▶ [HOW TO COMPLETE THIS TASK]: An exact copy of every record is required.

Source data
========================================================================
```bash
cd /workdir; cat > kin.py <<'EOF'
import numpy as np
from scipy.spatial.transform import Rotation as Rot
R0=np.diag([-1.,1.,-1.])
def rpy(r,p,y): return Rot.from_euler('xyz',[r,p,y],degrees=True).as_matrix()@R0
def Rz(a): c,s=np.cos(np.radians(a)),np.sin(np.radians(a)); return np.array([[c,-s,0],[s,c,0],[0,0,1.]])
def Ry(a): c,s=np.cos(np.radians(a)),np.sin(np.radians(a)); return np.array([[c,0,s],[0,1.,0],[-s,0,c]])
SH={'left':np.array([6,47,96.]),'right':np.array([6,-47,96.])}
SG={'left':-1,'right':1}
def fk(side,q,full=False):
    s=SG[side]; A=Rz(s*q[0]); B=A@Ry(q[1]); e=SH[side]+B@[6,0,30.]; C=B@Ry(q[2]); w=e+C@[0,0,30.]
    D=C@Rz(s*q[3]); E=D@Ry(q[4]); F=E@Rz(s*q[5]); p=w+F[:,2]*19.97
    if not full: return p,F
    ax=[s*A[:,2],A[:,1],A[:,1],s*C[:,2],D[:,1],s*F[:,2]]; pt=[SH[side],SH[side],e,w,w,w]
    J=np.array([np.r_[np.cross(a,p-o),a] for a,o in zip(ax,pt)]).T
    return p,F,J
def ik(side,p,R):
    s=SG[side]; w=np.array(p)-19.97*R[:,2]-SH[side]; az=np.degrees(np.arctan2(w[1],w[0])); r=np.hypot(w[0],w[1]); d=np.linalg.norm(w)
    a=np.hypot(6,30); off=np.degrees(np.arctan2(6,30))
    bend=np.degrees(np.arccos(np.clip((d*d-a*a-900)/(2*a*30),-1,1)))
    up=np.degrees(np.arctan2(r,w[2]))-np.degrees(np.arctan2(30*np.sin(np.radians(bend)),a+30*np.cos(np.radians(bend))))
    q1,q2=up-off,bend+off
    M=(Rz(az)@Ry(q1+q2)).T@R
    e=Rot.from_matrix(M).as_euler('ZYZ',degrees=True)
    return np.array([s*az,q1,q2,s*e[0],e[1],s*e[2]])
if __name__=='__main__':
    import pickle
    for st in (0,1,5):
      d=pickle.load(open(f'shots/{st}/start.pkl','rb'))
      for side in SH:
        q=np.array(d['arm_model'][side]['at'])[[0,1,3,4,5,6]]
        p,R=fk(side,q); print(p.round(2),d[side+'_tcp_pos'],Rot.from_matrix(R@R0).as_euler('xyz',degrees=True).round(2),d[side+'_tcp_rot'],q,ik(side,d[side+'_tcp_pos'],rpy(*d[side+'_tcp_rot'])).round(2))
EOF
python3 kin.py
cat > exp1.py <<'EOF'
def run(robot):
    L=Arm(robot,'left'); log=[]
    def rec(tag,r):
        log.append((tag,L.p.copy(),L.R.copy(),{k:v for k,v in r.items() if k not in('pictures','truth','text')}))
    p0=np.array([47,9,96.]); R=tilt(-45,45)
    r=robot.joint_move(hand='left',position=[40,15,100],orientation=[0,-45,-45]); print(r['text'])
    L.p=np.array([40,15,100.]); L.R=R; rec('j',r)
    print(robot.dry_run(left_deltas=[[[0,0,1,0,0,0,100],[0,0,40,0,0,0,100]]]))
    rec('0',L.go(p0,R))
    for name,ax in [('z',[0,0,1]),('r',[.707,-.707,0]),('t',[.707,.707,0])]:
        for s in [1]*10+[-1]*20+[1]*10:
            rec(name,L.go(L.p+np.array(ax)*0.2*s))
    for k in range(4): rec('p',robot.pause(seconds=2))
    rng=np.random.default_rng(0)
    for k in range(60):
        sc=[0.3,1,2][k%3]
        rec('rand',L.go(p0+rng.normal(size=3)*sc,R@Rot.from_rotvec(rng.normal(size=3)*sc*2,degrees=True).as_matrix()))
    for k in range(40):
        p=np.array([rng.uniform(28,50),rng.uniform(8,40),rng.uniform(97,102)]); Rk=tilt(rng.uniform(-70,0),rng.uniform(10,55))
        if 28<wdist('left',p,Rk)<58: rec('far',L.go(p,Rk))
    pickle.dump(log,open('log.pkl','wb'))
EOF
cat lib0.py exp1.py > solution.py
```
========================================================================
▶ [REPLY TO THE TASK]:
```bash
cd /workdir; cat > kin.py <<'EOF'
import numpy as np
from scipy.spatial.transform import Rotation as Rot
R0=np.diag([-1.,1.,-1.])
def rpy(r,p,y): return Rot.from_euler('xyz',[r,p,y],degrees=True).as_matrix()@R0
def Rz(a): c,s=np.cos(np.radians(a)),np.sin(np.radians(a)); return np.array([[c,-s,0],[s,c,0],[0,0,1.]])
def Ry(a): c,s=np.cos(np.radians(a)),np.sin(np.radians(a)); return np.array([[c,0,s],[0,1.,0],[-s,0,c]])
SH={'left':np.array([6,47,96.]),'right':np.array([6,-47,96.])}
SG={'left':-1,'right':1}
def fk(side,q,full=False):
    s=SG[side]; A=Rz(s*q[0]); B=A@Ry(q[1]); e=SH[side]+B@[6,0,30.]; C=B@Ry(q[2]); w=e+C@[0,0,30.]
    D=C@Rz(s*q[3]); E=D@Ry(q[4]); F=E@Rz(s*q[5]); p=w+F[:,2]*19.97
    if not full: return p,F
    ax=[s*A[:,2],A[:,1],A[:,1],s*C[:,2],D[:,1],s*F[:,2]]; pt=[SH[side],SH[side],e,w,w,w]
    J=np.array([np.r_[np.cross(a,p-o),a] for a,o in zip(ax,pt)]).T
    return p,F,J
def ik(side,p,R):
    s=SG[side]; w=np.array(p)-19.97*R[:,2]-SH[side]; az=np.degrees(np.arctan2(w[1],w[0])); r=np.hypot(w[0],w[1]); d=np.linalg.norm(w)
    a=np.hypot(6,30); off=np.degrees(np.arctan2(6,30))
    bend=np.degrees(np.arccos(np.clip((d*d-a*a-900)/(2*a*30),-1,1)))
    up=np.degrees(np.arctan2(r,w[2]))-np.degrees(np.arctan2(30*np.sin(np.radians(bend)),a+30*np.cos(np.radians(bend))))
    q1,q2=up-off,bend+off
    M=(Rz(az)@Ry(q1+q2)).T@R
    e=Rot.from_matrix(M).as_euler('ZYZ',degrees=True)
    return np.array([s*az,q1,q2,s*e[0],e[1],s*e[2]])
if __name__=='__main__':
    import pickle
    for st in (0,1,5):
      d=pickle.load(open(f'shots/{st}/start.pkl','rb'))
      for side in SH:
        q=np.array(d['arm_model'][side]['at'])[[0,1,3,4,5,6]]
        p,R=fk(side,q); print(p.round(2),d[side+'_tcp_pos'],Rot.from_matrix(R@R0).as_euler('xyz',degrees=True).round(2),d[side+'_tcp_rot'],q,ik(side,d[side+'_tcp_pos'],rpy(*d[side+'_tcp_rot'])).round(2))
EOF
python3 kin.py
cat > exp1.py <<'EOF'
def run(robot):
    L=Arm(robot,'left'); log=[]
    def rec(tag,r):
        log.append((tag,L.p.copy(),L.R.copy(),{k:v for k,v in r.items() if k not in('pictures','truth','text')}))
    p0=np.array([47,9,96.]); R=tilt(-45,45)
    r=robot.joint_move(hand='left',position=[40,15,100],orientation=[0,-45,-45]); print(r['text'])
    L.p=np.array([40,15,100.]); L.R=R; rec('j',r)
    print(robot.dry_run(left_deltas=[[[0,0,1,0,0,0,100],[0,0,40,0,0,0,100]]]))
    rec('0',L.go(p0,R))
    for name,ax in [('z',[0,0,1]),('r',[.707,-.707,0]),('t',[.707,.707,0])]:
        for s in [1]*10+[-1]*20+[1]*10:
            rec(name,L.go(L.p+np.array(ax)*0.2*s))
    for k in range(4): rec('p',robot.pause(seconds=2))
    rng=np.random.default_rng(0)
    for k in range(60):
        sc=[0.3,1,2][k%3]
        rec('rand',L.go(p0+rng.normal(size=3)*sc,R@Rot.from_rotvec(rng.normal(size=3)*sc*2,degrees=True).as_matrix()))
    for k in range(40):
        p=np.array([rng.uniform(28,50),rng.uniform(8,40),rng.uniform(97,102)]); Rk=tilt(rng.uniform(-70,0),rng.uniform(10,55))
        if 28<wdist('left',p,Rk)<58: rec('far',L.go(p,Rk))
    pickle.dump(log,open('log.pkl','wb'))
EOF
cat lib0.py exp1.py > solution.py
```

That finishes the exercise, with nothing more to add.